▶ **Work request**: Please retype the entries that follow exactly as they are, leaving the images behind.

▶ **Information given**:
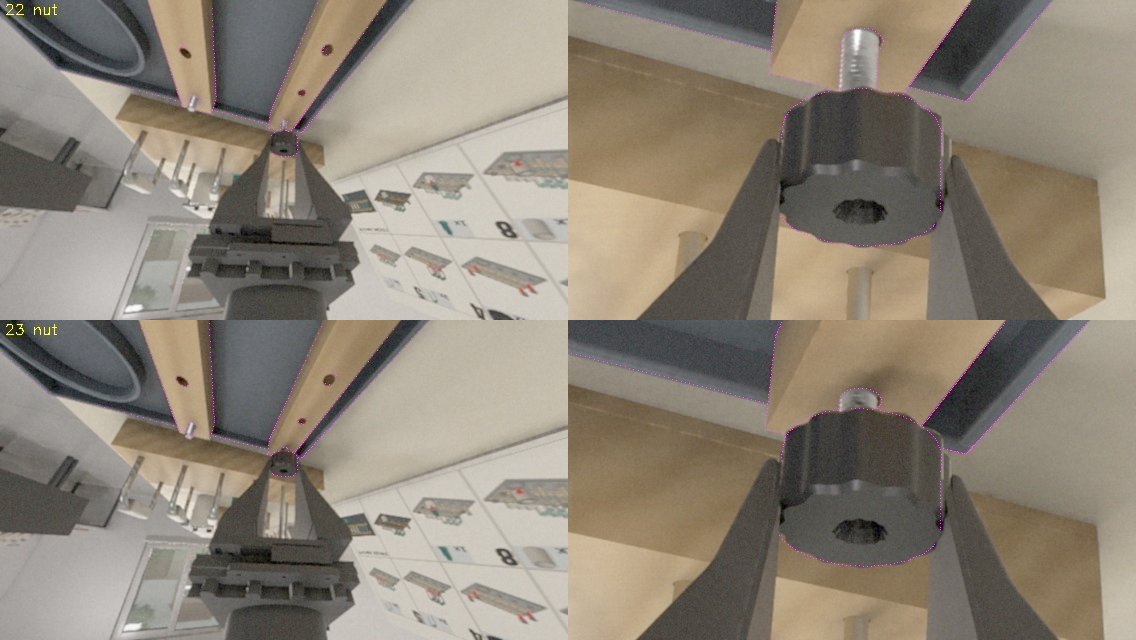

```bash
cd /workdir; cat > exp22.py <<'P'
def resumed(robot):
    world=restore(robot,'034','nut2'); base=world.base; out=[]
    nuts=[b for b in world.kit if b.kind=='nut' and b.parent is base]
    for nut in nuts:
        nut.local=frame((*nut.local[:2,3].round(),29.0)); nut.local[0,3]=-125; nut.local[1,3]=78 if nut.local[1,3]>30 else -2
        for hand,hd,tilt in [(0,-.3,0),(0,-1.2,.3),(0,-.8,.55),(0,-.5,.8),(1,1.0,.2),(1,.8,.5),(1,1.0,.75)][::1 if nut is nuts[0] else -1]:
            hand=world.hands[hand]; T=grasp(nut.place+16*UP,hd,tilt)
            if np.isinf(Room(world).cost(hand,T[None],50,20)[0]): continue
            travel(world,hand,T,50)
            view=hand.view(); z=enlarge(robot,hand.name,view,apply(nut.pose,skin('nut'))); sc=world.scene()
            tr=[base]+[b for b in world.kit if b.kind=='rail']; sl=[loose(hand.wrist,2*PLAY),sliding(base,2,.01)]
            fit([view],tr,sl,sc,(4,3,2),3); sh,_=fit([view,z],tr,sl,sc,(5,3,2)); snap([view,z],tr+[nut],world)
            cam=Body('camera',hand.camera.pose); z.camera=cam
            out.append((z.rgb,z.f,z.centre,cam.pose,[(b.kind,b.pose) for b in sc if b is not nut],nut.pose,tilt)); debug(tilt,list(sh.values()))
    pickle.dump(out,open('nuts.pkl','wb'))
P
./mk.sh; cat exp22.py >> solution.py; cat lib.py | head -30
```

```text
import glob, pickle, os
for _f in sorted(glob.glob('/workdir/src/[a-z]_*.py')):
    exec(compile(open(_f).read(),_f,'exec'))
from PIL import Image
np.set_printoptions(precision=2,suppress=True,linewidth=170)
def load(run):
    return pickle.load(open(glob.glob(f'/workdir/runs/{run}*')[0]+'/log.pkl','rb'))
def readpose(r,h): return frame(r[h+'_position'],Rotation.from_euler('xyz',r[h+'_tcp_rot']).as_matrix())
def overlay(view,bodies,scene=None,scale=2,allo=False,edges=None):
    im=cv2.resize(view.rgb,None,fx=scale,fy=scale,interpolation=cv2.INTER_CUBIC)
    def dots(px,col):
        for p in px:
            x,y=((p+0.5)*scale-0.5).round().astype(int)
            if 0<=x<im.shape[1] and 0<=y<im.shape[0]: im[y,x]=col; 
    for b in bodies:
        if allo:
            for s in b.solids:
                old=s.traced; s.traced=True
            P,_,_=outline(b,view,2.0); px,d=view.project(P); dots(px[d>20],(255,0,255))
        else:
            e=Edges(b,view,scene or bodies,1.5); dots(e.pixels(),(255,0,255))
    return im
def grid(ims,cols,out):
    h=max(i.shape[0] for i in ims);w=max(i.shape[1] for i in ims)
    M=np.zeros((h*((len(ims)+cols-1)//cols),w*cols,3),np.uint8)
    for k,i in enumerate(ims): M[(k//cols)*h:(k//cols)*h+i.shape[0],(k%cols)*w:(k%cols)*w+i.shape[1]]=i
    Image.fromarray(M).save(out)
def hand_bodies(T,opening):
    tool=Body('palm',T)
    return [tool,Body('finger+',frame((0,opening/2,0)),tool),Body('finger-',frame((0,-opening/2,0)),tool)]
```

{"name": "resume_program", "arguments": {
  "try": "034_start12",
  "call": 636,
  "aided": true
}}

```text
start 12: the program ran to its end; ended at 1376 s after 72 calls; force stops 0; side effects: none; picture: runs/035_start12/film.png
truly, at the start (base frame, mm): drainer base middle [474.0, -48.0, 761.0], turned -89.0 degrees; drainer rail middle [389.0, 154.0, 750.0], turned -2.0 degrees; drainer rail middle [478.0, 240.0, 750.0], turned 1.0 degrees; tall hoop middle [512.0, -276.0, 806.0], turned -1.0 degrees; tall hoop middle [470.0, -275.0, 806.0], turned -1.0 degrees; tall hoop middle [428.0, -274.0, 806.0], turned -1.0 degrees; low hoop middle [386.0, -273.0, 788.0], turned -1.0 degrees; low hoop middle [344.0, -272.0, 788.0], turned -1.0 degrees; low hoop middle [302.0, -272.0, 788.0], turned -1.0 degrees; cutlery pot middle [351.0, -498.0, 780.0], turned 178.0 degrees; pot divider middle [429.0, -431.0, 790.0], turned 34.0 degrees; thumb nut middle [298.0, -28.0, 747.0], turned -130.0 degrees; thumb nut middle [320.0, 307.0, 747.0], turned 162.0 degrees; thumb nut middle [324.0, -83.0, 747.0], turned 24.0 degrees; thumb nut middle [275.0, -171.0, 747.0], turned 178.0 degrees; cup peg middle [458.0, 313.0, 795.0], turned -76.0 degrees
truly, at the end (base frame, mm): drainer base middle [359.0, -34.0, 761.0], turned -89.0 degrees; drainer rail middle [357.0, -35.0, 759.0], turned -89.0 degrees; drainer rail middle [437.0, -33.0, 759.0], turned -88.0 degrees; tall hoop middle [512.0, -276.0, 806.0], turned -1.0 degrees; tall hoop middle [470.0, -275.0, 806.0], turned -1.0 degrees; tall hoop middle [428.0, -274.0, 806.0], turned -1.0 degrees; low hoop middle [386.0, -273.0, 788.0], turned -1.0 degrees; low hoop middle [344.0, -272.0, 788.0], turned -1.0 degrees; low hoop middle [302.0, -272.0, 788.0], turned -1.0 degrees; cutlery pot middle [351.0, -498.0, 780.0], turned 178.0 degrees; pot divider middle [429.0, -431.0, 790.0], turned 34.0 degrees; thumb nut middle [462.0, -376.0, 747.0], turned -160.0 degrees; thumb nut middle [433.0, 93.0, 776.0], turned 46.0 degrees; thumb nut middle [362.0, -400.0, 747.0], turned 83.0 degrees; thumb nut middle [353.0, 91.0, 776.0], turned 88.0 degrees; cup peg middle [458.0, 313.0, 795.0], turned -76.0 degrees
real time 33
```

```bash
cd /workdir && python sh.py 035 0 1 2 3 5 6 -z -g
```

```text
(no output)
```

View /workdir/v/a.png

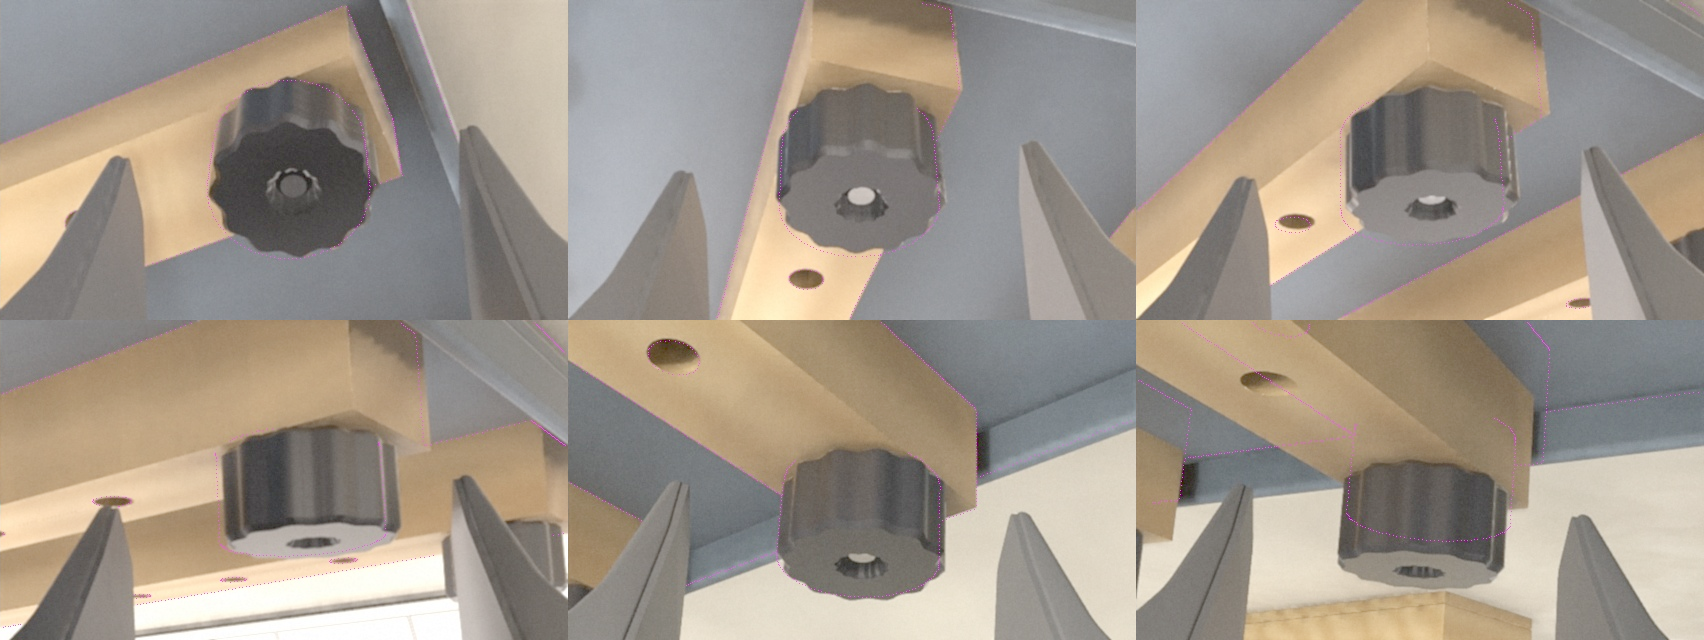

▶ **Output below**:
```bash
cd /workdir; cat > exp22.py <<'P'
def resumed(robot):
    world=restore(robot,'034','nut2'); base=world.base; out=[]
    nuts=[b for b in world.kit if b.kind=='nut' and b.parent is base]
    for nut in nuts:
        nut.local=frame((*nut.local[:2,3].round(),29.0)); nut.local[0,3]=-125; nut.local[1,3]=78 if nut.local[1,3]>30 else -2
        for hand,hd,tilt in [(0,-.3,0),(0,-1.2,.3),(0,-.8,.55),(0,-.5,.8),(1,1.0,.2),(1,.8,.5),(1,1.0,.75)][::1 if nut is nuts[0] else -1]:
            hand=world.hands[hand]; T=grasp(nut.place+16*UP,hd,tilt)
            if np.isinf(Room(world).cost(hand,T[None],50,20)[0]): continue
            travel(world,hand,T,50)
            view=hand.view(); z=enlarge(robot,hand.name,view,apply(nut.pose,skin('nut'))); sc=world.scene()
            tr=[base]+[b for b in world.kit if b.kind=='rail']; sl=[loose(hand.wrist,2*PLAY),sliding(base,2,.01)]
            fit([view],tr,sl,sc,(4,3,2),3); sh,_=fit([view,z],tr,sl,sc,(5,3,2)); snap([view,z],tr+[nut],world)
            cam=Body('camera',hand.camera.pose); z.camera=cam
            out.append((z.rgb,z.f,z.centre,cam.pose,[(b.kind,b.pose) for b in sc if b is not nut],nut.pose,tilt)); debug(tilt,list(sh.values()))
    pickle.dump(out,open('nuts.pkl','wb'))
P
./mk.sh; cat exp22.py >> solution.py; cat lib.py | head -30
```

```text
import glob, pickle, os
for _f in sorted(glob.glob('/workdir/src/[a-z]_*.py')):
    exec(compile(open(_f).read(),_f,'exec'))
from PIL import Image
np.set_printoptions(precision=2,suppress=True,linewidth=170)
def load(run):
    return pickle.load(open(glob.glob(f'/workdir/runs/{run}*')[0]+'/log.pkl','rb'))
def readpose(r,h): return frame(r[h+'_position'],Rotation.from_euler('xyz',r[h+'_tcp_rot']).as_matrix())
def overlay(view,bodies,scene=None,scale=2,allo=False,edges=None):
    im=cv2.resize(view.rgb,None,fx=scale,fy=scale,interpolation=cv2.INTER_CUBIC)
    def dots(px,col):
        for p in px:
            x,y=((p+0.5)*scale-0.5).round().astype(int)
            if 0<=x<im.shape[1] and 0<=y<im.shape[0]: im[y,x]=col; 
    for b in bodies:
        if allo:
            for s in b.solids:
                old=s.traced; s.traced=True
            P,_,_=outline(b,view,2.0); px,d=view.project(P); dots(px[d>20],(255,0,255))
        else:
            e=Edges(b,view,scene or bodies,1.5); dots(e.pixels(),(255,0,255))
    return im
def grid(ims,cols,out):
    h=max(i.shape[0] for i in ims);w=max(i.shape[1] for i in ims)
    M=np.zeros((h*((len(ims)+cols-1)//cols),w*cols,3),np.uint8)
    for k,i in enumerate(ims): M[(k//cols)*h:(k//cols)*h+i.shape[0],(k%cols)*w:(k%cols)*w+i.shape[1]]=i
    Image.fromarray(M).save(out)
def hand_bodies(T,opening):
    tool=Body('palm',T)
    return [tool,Body('finger+',frame((0,opening/2,0)),tool),Body('finger-',frame((0,-opening/2,0)),tool)]
```

{"name": "resume_program", "arguments": {
  "try": "034_start12",
  "call": 636,
  "aided": true
}}

```text
start 12: the program ran to its end; ended at 1376 s after 72 calls; force stops 0; side effects: none; picture: runs/035_start12/film.png
truly, at the start (base frame, mm): drainer base middle [474.0, -48.0, 761.0], turned -89.0 degrees; drainer rail middle [389.0, 154.0, 750.0], turned -2.0 degrees; drainer rail middle [478.0, 240.0, 750.0], turned 1.0 degrees; tall hoop middle [512.0, -276.0, 806.0], turned -1.0 degrees; tall hoop middle [470.0, -275.0, 806.0], turned -1.0 degrees; tall hoop middle [428.0, -274.0, 806.0], turned -1.0 degrees; low hoop middle [386.0, -273.0, 788.0], turned -1.0 degrees; low hoop middle [344.0, -272.0, 788.0], turned -1.0 degrees; low hoop middle [302.0, -272.0, 788.0], turned -1.0 degrees; cutlery pot middle [351.0, -498.0, 780.0], turned 178.0 degrees; pot divider middle [429.0, -431.0, 790.0], turned 34.0 degrees; thumb nut middle [298.0, -28.0, 747.0], turned -130.0 degrees; thumb nut middle [320.0, 307.0, 747.0], turned 162.0 degrees; thumb nut middle [324.0, -83.0, 747.0], turned 24.0 degrees; thumb nut middle [275.0, -171.0, 747.0], turned 178.0 degrees; cup peg middle [458.0, 313.0, 795.0], turned -76.0 degrees
truly, at the end (base frame, mm): drainer base middle [359.0, -34.0, 761.0], turned -89.0 degrees; drainer rail middle [357.0, -35.0, 759.0], turned -89.0 degrees; drainer rail middle [437.0, -33.0, 759.0], turned -88.0 degrees; tall hoop middle [512.0, -276.0, 806.0], turned -1.0 degrees; tall hoop middle [470.0, -275.0, 806.0], turned -1.0 degrees; tall hoop middle [428.0, -274.0, 806.0], turned -1.0 degrees; low hoop middle [386.0, -273.0, 788.0], turned -1.0 degrees; low hoop middle [344.0, -272.0, 788.0], turned -1.0 degrees; low hoop middle [302.0, -272.0, 788.0], turned -1.0 degrees; cutlery pot middle [351.0, -498.0, 780.0], turned 178.0 degrees; pot divider middle [429.0, -431.0, 790.0], turned 34.0 degrees; thumb nut middle [462.0, -376.0, 747.0], turned -160.0 degrees; thumb nut middle [433.0, 93.0, 776.0], turned 46.0 degrees; thumb nut middle [362.0, -400.0, 747.0], turned 83.0 degrees; thumb nut middle [353.0, 91.0, 776.0], turned 88.0 degrees; cup peg middle [458.0, 313.0, 795.0], turned -76.0 degrees
real time 33
```

```bash
cd /workdir && python sh.py 035 0 1 2 3 5 6 -z -g
```

```text
(no output)
```

View /workdir/v/a.png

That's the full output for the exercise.